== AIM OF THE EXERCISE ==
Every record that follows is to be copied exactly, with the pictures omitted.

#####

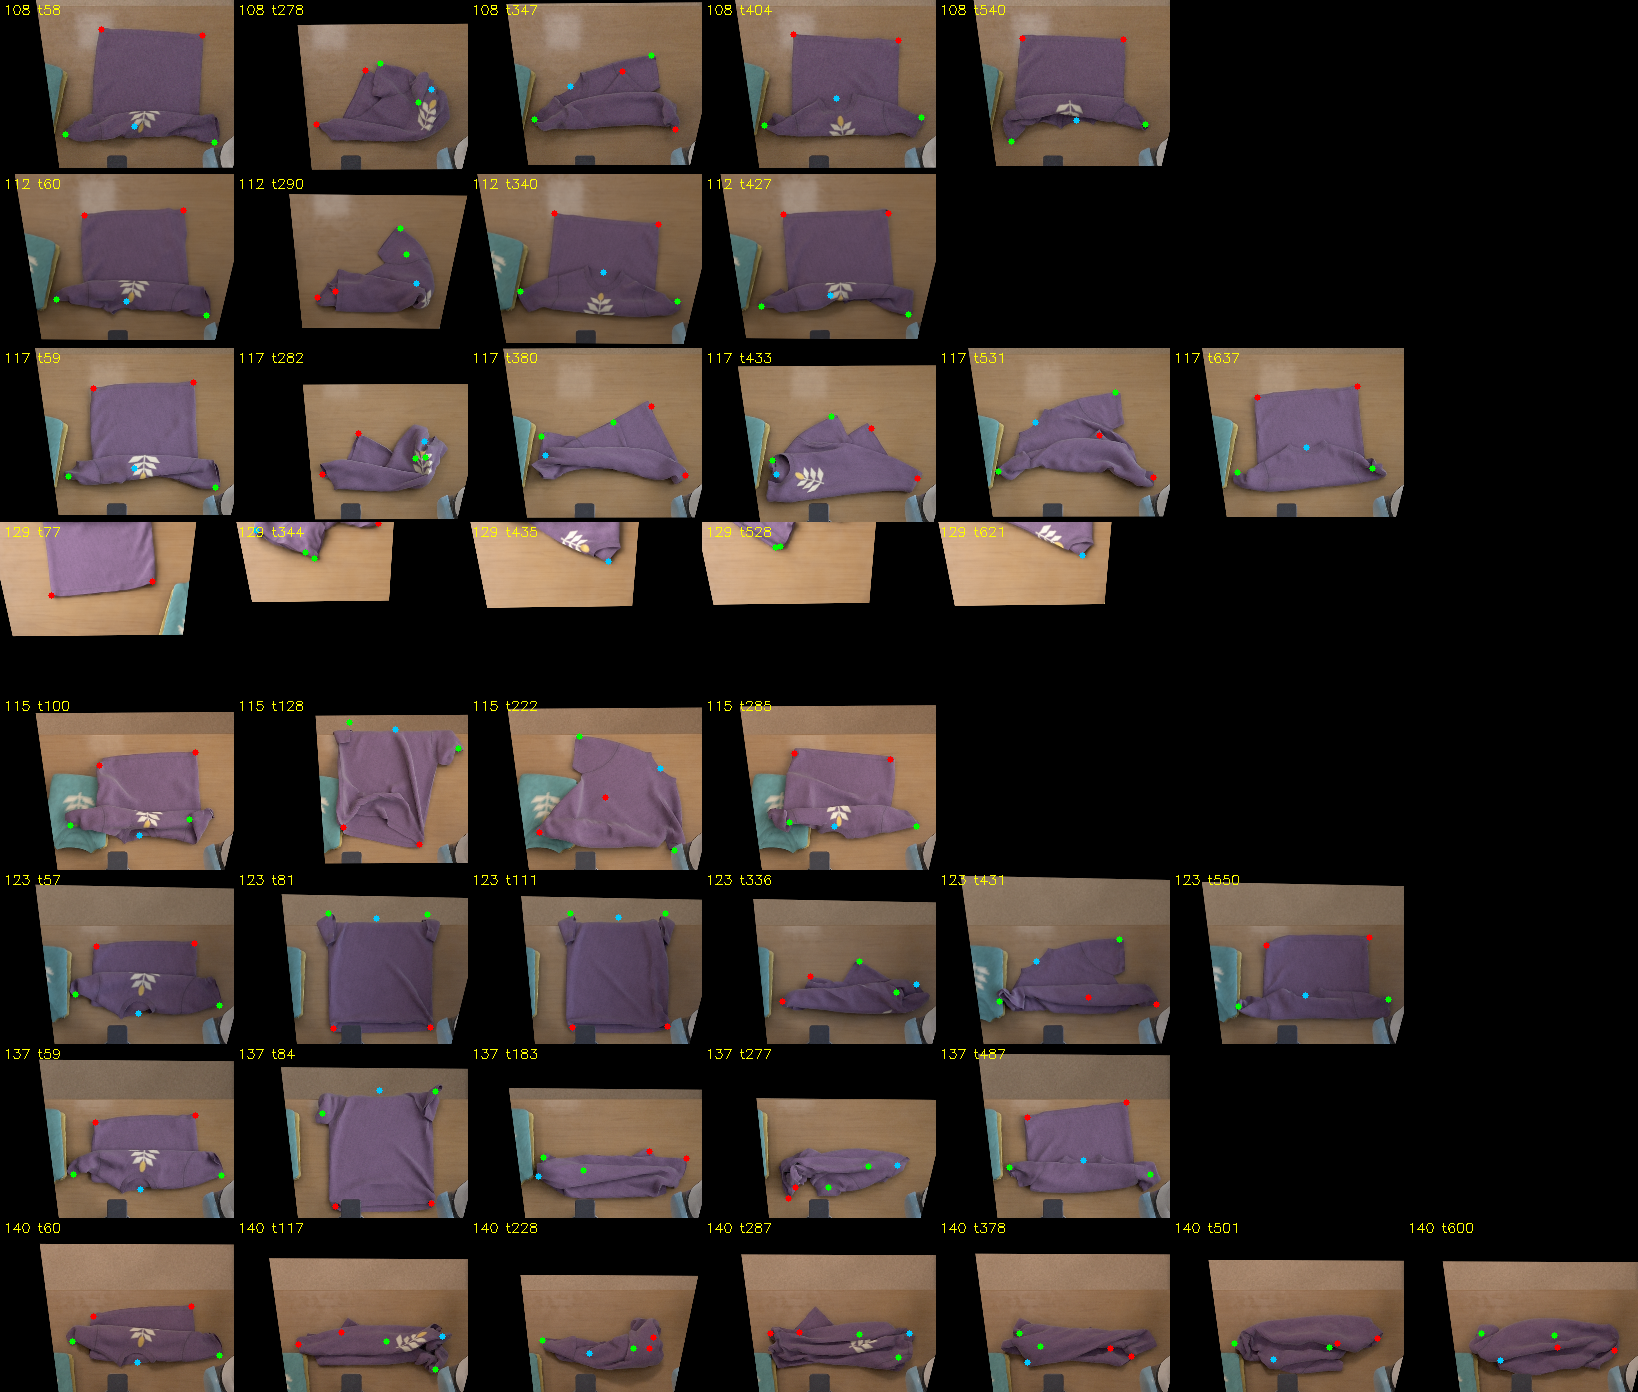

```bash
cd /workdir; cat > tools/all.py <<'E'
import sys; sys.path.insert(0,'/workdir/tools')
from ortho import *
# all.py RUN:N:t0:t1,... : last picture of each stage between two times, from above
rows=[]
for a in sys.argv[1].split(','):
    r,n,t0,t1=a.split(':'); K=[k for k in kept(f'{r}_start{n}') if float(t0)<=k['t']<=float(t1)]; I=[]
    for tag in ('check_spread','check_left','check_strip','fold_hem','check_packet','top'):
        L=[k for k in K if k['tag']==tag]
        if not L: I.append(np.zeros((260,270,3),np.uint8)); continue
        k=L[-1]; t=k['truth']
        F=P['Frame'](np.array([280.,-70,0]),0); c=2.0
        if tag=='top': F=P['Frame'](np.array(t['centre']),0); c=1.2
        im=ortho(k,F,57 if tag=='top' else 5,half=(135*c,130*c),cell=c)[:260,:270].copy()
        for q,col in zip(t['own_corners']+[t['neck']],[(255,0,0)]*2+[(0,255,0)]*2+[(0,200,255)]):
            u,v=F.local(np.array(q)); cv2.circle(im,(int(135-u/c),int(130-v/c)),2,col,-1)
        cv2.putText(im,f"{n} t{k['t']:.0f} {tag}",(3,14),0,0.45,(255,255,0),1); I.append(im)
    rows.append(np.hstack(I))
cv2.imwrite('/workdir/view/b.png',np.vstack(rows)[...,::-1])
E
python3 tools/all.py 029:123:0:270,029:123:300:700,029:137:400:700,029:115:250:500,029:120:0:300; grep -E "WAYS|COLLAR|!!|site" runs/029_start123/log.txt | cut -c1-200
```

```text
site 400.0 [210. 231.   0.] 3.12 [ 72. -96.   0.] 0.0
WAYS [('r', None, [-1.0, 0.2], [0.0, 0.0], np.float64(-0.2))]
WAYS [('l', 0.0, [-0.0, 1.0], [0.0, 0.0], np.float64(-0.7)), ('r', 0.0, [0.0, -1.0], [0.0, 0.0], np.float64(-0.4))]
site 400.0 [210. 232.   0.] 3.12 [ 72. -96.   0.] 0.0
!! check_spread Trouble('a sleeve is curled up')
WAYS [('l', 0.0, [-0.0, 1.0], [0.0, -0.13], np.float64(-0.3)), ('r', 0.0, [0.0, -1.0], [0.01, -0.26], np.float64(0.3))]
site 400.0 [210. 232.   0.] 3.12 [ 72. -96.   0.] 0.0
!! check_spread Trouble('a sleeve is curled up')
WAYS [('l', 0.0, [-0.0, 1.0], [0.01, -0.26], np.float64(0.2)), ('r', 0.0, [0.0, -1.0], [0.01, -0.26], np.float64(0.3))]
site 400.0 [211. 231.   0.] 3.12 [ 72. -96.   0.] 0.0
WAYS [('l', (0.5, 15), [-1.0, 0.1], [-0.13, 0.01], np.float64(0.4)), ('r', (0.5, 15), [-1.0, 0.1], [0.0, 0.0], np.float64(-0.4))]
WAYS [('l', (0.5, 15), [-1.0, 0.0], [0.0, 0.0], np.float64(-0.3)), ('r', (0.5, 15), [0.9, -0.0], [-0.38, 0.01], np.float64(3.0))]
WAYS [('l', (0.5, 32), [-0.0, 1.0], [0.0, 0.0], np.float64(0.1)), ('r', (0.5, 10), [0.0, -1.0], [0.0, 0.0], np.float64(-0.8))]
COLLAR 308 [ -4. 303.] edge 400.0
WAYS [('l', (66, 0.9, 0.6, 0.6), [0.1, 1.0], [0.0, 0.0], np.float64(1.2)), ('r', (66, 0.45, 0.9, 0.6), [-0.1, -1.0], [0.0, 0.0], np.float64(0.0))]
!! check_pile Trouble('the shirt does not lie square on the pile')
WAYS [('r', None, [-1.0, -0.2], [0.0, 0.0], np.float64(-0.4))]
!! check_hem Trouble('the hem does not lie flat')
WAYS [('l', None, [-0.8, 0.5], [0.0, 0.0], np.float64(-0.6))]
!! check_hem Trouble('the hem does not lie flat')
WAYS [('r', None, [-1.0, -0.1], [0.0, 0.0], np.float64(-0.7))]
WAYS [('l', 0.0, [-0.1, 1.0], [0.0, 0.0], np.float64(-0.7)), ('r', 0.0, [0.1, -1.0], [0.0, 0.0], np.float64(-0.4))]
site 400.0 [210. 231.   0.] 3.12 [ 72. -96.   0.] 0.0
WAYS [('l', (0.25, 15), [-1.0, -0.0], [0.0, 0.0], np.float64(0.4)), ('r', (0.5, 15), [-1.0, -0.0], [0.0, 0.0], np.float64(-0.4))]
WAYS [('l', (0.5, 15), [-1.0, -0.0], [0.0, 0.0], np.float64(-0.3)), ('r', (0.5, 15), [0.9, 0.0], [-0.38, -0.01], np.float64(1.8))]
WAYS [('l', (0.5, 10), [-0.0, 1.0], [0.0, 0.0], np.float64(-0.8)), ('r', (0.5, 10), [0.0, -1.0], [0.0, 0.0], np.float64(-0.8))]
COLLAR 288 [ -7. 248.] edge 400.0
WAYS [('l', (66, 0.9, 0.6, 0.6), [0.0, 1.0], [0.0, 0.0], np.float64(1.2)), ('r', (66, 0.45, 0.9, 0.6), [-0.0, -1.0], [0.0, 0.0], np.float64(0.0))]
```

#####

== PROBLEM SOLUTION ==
```bash
cd /workdir; cat > tools/all.py <<'E'
import sys; sys.path.insert(0,'/workdir/tools')
from ortho import *
# all.py RUN:N:t0:t1,... : last picture of each stage between two times, from above
rows=[]
for a in sys.argv[1].split(','):
    r,n,t0,t1=a.split(':'); K=[k for k in kept(f'{r}_start{n}') if float(t0)<=k['t']<=float(t1)]; I=[]
    for tag in ('check_spread','check_left','check_strip','fold_hem','check_packet','top'):
        L=[k for k in K if k['tag']==tag]
        if not L: I.append(np.zeros((260,270,3),np.uint8)); continue
        k=L[-1]; t=k['truth']
        F=P['Frame'](np.array([280.,-70,0]),0); c=2.0
        if tag=='top': F=P['Frame'](np.array(t['centre']),0); c=1.2
        im=ortho(k,F,57 if tag=='top' else 5,half=(135*c,130*c),cell=c)[:260,:270].copy()
        for q,col in zip(t['own_corners']+[t['neck']],[(255,0,0)]*2+[(0,255,0)]*2+[(0,200,255)]):
            u,v=F.local(np.array(q)); cv2.circle(im,(int(135-u/c),int(130-v/c)),2,col,-1)
        cv2.putText(im,f"{n} t{k['t']:.0f} {tag}",(3,14),0,0.45,(255,255,0),1); I.append(im)
    rows.append(np.hstack(I))
cv2.imwrite('/workdir/view/b.png',np.vstack(rows)[...,::-1])
E
python3 tools/all.py 029:123:0:270,029:123:300:700,029:137:400:700,029:115:250:500,029:120:0:300; grep -E "WAYS|COLLAR|!!|site" runs/029_start123/log.txt | cut -c1-200
```

```text
site 400.0 [210. 231.   0.] 3.12 [ 72. -96.   0.] 0.0
WAYS [('r', None, [-1.0, 0.2], [0.0, 0.0], np.float64(-0.2))]
WAYS [('l', 0.0, [-0.0, 1.0], [0.0, 0.0], np.float64(-0.7)), ('r', 0.0, [0.0, -1.0], [0.0, 0.0], np.float64(-0.4))]
site 400.0 [210. 232.   0.] 3.12 [ 72. -96.   0.] 0.0
!! check_spread Trouble('a sleeve is curled up')
WAYS [('l', 0.0, [-0.0, 1.0], [0.0, -0.13], np.float64(-0.3)), ('r', 0.0, [0.0, -1.0], [0.01, -0.26], np.float64(0.3))]
site 400.0 [210. 232.   0.] 3.12 [ 72. -96.   0.] 0.0
!! check_spread Trouble('a sleeve is curled up')
WAYS [('l', 0.0, [-0.0, 1.0], [0.01, -0.26], np.float64(0.2)), ('r', 0.0, [0.0, -1.0], [0.01, -0.26], np.float64(0.3))]
site 400.0 [211. 231.   0.] 3.12 [ 72. -96.   0.] 0.0
WAYS [('l', (0.5, 15), [-1.0, 0.1], [-0.13, 0.01], np.float64(0.4)), ('r', (0.5, 15), [-1.0, 0.1], [0.0, 0.0], np.float64(-0.4))]
WAYS [('l', (0.5, 15), [-1.0, 0.0], [0.0, 0.0], np.float64(-0.3)), ('r', (0.5, 15), [0.9, -0.0], [-0.38, 0.01], np.float64(3.0))]
WAYS [('l', (0.5, 32), [-0.0, 1.0], [0.0, 0.0], np.float64(0.1)), ('r', (0.5, 10), [0.0, -1.0], [0.0, 0.0], np.float64(-0.8))]
COLLAR 308 [ -4. 303.] edge 400.0
WAYS [('l', (66, 0.9, 0.6, 0.6), [0.1, 1.0], [0.0, 0.0], np.float64(1.2)), ('r', (66, 0.45, 0.9, 0.6), [-0.1, -1.0], [0.0, 0.0], np.float64(0.0))]
!! check_pile Trouble('the shirt does not lie square on the pile')
WAYS [('r', None, [-1.0, -0.2], [0.0, 0.0], np.float64(-0.4))]
!! check_hem Trouble('the hem does not lie flat')
WAYS [('l', None, [-0.8, 0.5], [0.0, 0.0], np.float64(-0.6))]
!! check_hem Trouble('the hem does not lie flat')
WAYS [('r', None, [-1.0, -0.1], [0.0, 0.0], np.float64(-0.7))]
WAYS [('l', 0.0, [-0.1, 1.0], [0.0, 0.0], np.float64(-0.7)), ('r', 0.0, [0.1, -1.0], [0.0, 0.0], np.float64(-0.4))]
site 400.0 [210. 231.   0.] 3.12 [ 72. -96.   0.] 0.0
WAYS [('l', (0.25, 15), [-1.0, -0.0], [0.0, 0.0], np.float64(0.4)), ('r', (0.5, 15), [-1.0, -0.0], [0.0, 0.0], np.float64(-0.4))]
WAYS [('l', (0.5, 15), [-1.0, -0.0], [0.0, 0.0], np.float64(-0.3)), ('r', (0.5, 15), [0.9, 0.0], [-0.38, -0.01], np.float64(1.8))]
WAYS [('l', (0.5, 10), [-0.0, 1.0], [0.0, 0.0], np.float64(-0.8)), ('r', (0.5, 10), [0.0, -1.0], [0.0, 0.0], np.float64(-0.8))]
COLLAR 288 [ -7. 248.] edge 400.0
WAYS [('l', (66, 0.9, 0.6, 0.6), [0.0, 1.0], [0.0, 0.0], np.float64(1.2)), ('r', (66, 0.45, 0.9, 0.6), [-0.0, -1.0], [0.0, 0.0], np.float64(0.0))]
```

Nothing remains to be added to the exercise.